What on earth is feminism if not a movement first and foremost about women ? Why do women have to accomodate and accept near enough every variant of gender as part of the group that is women ?

My problem with transactivism is that it has chosen feminism as a vehicle to get its voice heard instead of lobbying for their own specific voice and requirements for non discrimination. And in doing so, it dilutes feminist theory and as a result, renders feminism impotent.

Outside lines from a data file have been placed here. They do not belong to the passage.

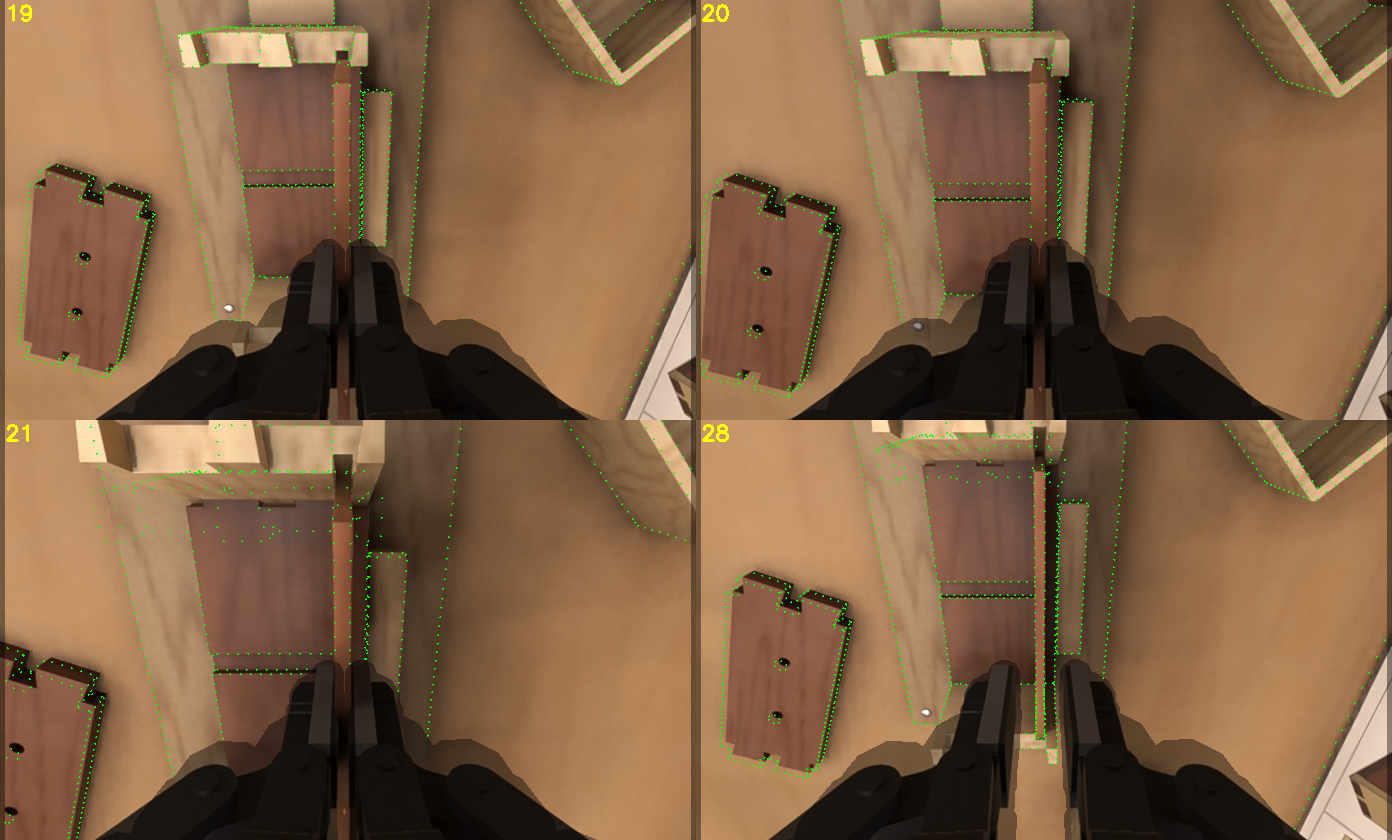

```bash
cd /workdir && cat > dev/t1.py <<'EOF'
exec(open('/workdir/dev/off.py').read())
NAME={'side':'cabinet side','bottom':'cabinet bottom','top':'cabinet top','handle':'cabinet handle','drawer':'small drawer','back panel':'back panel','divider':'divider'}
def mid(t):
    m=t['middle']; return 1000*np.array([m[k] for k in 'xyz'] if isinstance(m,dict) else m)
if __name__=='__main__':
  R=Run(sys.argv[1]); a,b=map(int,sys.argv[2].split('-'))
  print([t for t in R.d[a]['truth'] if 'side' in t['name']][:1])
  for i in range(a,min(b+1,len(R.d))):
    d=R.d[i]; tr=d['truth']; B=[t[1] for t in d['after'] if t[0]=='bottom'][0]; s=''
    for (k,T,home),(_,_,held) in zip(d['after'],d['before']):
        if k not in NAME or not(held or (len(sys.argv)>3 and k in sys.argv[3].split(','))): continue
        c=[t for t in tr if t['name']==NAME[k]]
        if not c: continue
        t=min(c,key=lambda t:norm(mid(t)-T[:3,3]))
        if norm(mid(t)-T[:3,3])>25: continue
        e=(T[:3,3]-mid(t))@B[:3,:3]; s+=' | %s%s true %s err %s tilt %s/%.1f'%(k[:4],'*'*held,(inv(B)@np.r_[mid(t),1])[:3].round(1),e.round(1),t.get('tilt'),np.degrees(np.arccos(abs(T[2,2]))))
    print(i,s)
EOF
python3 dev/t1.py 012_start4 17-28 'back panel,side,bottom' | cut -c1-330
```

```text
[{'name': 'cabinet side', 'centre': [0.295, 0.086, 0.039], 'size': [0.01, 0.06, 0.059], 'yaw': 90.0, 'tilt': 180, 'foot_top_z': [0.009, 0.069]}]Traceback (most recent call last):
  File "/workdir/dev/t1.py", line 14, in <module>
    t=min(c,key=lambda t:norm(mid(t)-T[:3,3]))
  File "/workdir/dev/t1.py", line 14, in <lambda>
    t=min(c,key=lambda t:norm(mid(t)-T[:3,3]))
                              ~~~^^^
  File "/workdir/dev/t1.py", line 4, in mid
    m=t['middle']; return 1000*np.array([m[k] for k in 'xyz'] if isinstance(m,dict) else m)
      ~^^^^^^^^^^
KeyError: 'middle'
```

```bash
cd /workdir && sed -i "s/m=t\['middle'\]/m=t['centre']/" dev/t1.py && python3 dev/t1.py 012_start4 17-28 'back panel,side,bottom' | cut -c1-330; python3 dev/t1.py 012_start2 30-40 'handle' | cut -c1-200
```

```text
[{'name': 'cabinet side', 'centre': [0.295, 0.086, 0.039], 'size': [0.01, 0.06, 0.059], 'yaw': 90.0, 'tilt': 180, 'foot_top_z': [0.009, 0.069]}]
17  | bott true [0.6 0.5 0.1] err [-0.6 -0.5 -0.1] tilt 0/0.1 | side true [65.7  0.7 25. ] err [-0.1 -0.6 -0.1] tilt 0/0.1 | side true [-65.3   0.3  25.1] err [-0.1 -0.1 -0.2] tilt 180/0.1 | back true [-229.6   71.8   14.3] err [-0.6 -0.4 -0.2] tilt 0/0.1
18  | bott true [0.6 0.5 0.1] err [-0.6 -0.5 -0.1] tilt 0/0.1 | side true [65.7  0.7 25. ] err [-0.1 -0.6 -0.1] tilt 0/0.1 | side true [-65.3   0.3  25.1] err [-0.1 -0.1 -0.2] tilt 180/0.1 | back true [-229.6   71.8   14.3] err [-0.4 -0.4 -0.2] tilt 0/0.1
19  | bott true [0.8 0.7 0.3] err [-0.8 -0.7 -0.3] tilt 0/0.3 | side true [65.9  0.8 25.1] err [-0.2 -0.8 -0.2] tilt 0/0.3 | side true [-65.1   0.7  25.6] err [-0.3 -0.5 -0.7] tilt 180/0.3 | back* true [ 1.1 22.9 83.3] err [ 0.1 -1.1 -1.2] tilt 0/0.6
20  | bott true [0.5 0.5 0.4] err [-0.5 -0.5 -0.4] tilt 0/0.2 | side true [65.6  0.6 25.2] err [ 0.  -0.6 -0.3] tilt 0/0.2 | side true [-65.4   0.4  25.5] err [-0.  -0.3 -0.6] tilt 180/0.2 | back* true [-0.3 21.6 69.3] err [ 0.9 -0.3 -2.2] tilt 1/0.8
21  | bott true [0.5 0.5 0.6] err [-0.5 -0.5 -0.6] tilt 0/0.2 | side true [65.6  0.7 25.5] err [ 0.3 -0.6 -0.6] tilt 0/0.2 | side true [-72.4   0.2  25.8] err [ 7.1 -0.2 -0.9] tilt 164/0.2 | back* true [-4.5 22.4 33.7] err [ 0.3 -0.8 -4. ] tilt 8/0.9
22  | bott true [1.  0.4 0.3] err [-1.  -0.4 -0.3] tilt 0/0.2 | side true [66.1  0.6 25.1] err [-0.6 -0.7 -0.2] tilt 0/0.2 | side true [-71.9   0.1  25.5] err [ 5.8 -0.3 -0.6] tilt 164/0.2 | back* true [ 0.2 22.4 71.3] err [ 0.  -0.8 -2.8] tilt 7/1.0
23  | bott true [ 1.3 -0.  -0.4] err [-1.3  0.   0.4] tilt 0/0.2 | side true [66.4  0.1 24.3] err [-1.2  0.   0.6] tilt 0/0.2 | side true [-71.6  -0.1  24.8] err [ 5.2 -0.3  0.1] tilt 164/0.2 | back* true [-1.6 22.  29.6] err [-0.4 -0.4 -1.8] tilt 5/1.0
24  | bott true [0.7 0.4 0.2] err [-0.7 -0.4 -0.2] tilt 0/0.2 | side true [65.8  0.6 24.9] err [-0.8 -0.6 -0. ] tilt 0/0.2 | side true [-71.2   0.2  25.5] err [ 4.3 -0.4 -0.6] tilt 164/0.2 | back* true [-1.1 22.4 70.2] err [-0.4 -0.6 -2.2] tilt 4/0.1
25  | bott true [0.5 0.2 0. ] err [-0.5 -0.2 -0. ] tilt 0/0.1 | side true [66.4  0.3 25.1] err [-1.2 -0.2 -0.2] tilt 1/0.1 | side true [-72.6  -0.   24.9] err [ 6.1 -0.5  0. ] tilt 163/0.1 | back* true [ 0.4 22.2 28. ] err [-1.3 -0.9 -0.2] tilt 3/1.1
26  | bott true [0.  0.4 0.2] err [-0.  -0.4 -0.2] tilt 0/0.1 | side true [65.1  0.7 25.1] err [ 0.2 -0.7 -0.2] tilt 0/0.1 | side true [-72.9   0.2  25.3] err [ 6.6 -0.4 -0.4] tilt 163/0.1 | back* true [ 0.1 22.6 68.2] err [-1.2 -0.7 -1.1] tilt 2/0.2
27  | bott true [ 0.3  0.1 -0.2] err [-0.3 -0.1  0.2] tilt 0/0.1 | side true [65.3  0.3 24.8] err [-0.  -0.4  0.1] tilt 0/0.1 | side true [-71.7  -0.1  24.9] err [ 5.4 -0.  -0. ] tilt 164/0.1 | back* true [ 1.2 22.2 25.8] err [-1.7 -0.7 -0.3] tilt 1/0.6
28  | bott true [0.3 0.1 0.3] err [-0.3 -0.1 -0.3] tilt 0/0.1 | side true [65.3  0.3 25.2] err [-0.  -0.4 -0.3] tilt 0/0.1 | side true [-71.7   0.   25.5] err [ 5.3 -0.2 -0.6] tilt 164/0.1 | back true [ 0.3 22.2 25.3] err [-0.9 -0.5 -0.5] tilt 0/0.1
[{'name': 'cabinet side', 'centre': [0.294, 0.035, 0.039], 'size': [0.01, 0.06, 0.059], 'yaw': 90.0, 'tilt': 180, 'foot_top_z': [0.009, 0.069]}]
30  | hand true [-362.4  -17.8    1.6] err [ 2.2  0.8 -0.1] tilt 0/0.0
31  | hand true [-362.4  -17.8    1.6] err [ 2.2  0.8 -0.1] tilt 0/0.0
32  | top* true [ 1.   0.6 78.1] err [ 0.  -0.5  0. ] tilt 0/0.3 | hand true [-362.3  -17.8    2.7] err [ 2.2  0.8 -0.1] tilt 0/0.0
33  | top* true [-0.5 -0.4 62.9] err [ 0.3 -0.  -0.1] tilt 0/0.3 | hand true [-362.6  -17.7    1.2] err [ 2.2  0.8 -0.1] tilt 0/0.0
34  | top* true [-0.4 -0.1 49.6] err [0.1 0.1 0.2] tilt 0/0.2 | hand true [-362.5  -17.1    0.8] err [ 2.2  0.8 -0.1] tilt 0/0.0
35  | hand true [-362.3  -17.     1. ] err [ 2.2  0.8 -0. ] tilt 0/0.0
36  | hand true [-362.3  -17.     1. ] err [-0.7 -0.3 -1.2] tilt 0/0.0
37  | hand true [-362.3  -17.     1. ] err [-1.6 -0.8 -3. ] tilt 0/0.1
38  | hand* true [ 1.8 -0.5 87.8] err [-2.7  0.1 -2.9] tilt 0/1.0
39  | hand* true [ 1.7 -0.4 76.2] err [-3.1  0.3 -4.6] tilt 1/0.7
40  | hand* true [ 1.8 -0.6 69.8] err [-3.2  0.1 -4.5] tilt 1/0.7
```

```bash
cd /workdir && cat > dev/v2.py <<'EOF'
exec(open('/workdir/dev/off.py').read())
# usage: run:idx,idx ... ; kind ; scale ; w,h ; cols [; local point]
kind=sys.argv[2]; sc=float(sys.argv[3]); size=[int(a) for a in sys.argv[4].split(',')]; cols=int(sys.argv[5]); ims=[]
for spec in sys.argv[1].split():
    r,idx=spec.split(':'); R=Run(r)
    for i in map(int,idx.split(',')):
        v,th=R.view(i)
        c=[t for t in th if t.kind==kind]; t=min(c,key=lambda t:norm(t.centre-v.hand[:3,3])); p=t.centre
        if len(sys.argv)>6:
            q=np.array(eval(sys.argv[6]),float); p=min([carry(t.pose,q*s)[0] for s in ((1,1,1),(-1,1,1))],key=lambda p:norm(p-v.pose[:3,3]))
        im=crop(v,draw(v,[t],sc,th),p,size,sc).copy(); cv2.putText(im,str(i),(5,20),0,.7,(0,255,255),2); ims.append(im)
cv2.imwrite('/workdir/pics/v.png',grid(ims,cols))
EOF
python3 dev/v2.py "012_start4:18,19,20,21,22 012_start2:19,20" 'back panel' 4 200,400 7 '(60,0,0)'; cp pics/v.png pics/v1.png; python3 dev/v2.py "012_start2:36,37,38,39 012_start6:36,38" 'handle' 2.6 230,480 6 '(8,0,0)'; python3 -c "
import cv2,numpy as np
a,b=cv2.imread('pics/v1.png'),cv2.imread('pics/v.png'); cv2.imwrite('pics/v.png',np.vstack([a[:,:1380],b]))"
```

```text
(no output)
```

In my darker moments I'm not convinced that transactivism does anything other than support a patriarchial society. And getting increasingly frustrated about the fact that it's not acceptable to have this debate. I'm sick of being told to shut up.

FloraFox · 12/06/2013 20:48

I truly don't understand how feminism is meaningful for women in this construct where trans issues are centred. The author seems to think the oppression of patriarchy is that "femininity is devalued" and she brings up (again) this issue that reproductive rights are not feminist issues because transwomen don't have female reproductive organs. That seems so retrograde and not helpful for women at all. If the problem of patriarchy was primarily the expression of femininity, butch or masculine women would fare better than feminine women and anyone can see that the opposite is the case.

I agree Tunip this is so self-serving. And I agree with Freya that it is largely young, white, middle class, straight women who are jumping on the queer bandwagon.